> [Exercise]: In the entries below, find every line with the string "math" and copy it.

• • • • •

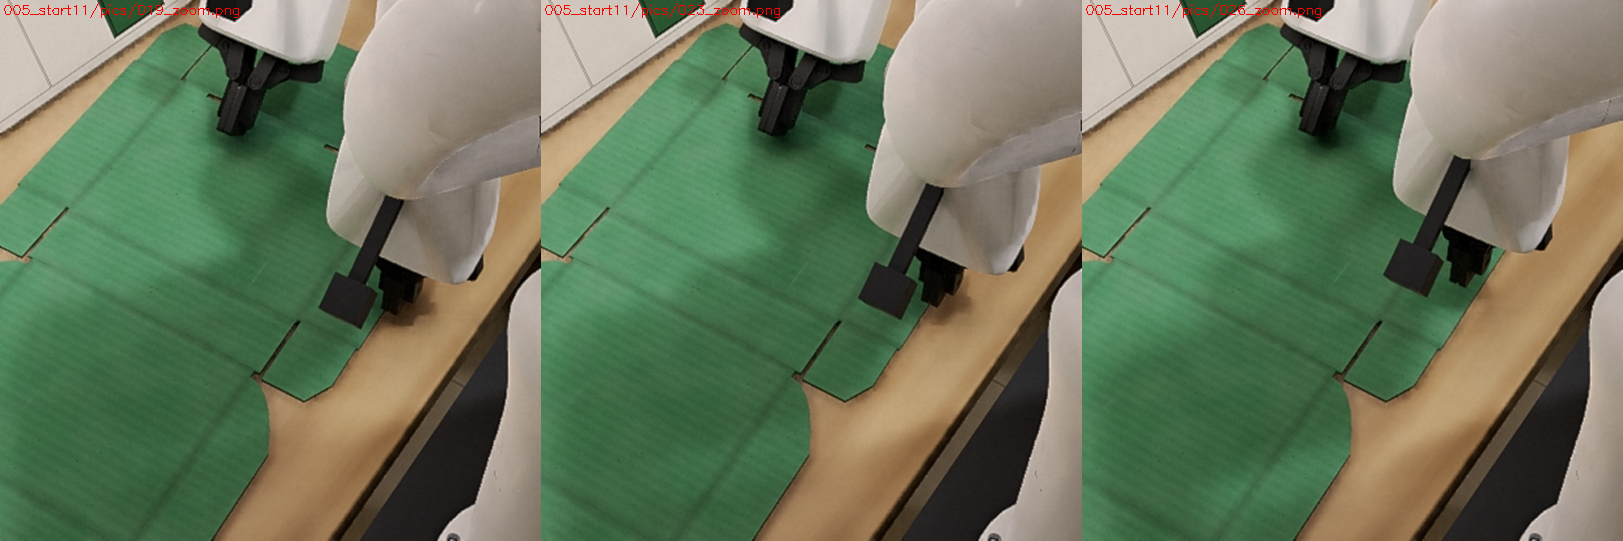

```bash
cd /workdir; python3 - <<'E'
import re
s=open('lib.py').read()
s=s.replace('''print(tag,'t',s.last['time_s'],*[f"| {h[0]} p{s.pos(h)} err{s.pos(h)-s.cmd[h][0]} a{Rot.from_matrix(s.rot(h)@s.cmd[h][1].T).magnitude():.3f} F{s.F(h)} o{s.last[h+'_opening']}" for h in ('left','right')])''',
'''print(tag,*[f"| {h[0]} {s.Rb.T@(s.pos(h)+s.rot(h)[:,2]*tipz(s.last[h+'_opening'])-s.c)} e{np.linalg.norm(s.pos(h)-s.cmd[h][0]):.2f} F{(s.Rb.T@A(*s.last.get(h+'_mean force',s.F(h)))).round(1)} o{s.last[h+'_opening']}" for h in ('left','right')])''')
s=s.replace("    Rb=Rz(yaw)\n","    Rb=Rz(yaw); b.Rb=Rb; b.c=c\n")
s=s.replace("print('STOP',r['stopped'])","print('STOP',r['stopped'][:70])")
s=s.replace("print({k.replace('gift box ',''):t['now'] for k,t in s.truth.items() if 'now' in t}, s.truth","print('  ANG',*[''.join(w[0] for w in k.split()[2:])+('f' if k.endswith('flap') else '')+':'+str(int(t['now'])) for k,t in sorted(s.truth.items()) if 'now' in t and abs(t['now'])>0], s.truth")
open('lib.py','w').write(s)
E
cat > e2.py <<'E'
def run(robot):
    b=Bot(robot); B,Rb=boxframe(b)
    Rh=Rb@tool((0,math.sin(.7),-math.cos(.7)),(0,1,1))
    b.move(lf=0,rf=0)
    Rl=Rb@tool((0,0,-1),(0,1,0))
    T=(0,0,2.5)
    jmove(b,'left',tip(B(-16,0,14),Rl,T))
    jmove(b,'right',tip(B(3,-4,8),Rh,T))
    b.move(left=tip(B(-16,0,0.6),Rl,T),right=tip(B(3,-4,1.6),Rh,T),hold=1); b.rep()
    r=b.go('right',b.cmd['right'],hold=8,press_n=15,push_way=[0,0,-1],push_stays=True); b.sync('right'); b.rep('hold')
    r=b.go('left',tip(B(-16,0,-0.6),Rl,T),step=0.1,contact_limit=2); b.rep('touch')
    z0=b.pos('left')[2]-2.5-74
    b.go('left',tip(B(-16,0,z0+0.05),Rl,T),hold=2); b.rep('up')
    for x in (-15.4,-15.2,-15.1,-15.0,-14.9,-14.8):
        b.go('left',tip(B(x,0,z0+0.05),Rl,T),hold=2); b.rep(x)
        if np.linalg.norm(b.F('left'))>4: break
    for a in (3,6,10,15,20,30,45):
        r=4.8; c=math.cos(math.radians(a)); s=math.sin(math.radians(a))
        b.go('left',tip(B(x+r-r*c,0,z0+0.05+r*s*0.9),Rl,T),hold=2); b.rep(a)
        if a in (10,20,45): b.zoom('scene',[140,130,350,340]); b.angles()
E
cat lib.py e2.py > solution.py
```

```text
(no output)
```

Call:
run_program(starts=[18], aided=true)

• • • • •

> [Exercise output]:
    Rh=Rb@tool((0,math.sin(.7),-math.cos(.7)),(0,1,1))
        r=4.8; c=math.cos(math.radians(a)); s=math.sin(math.radians(a))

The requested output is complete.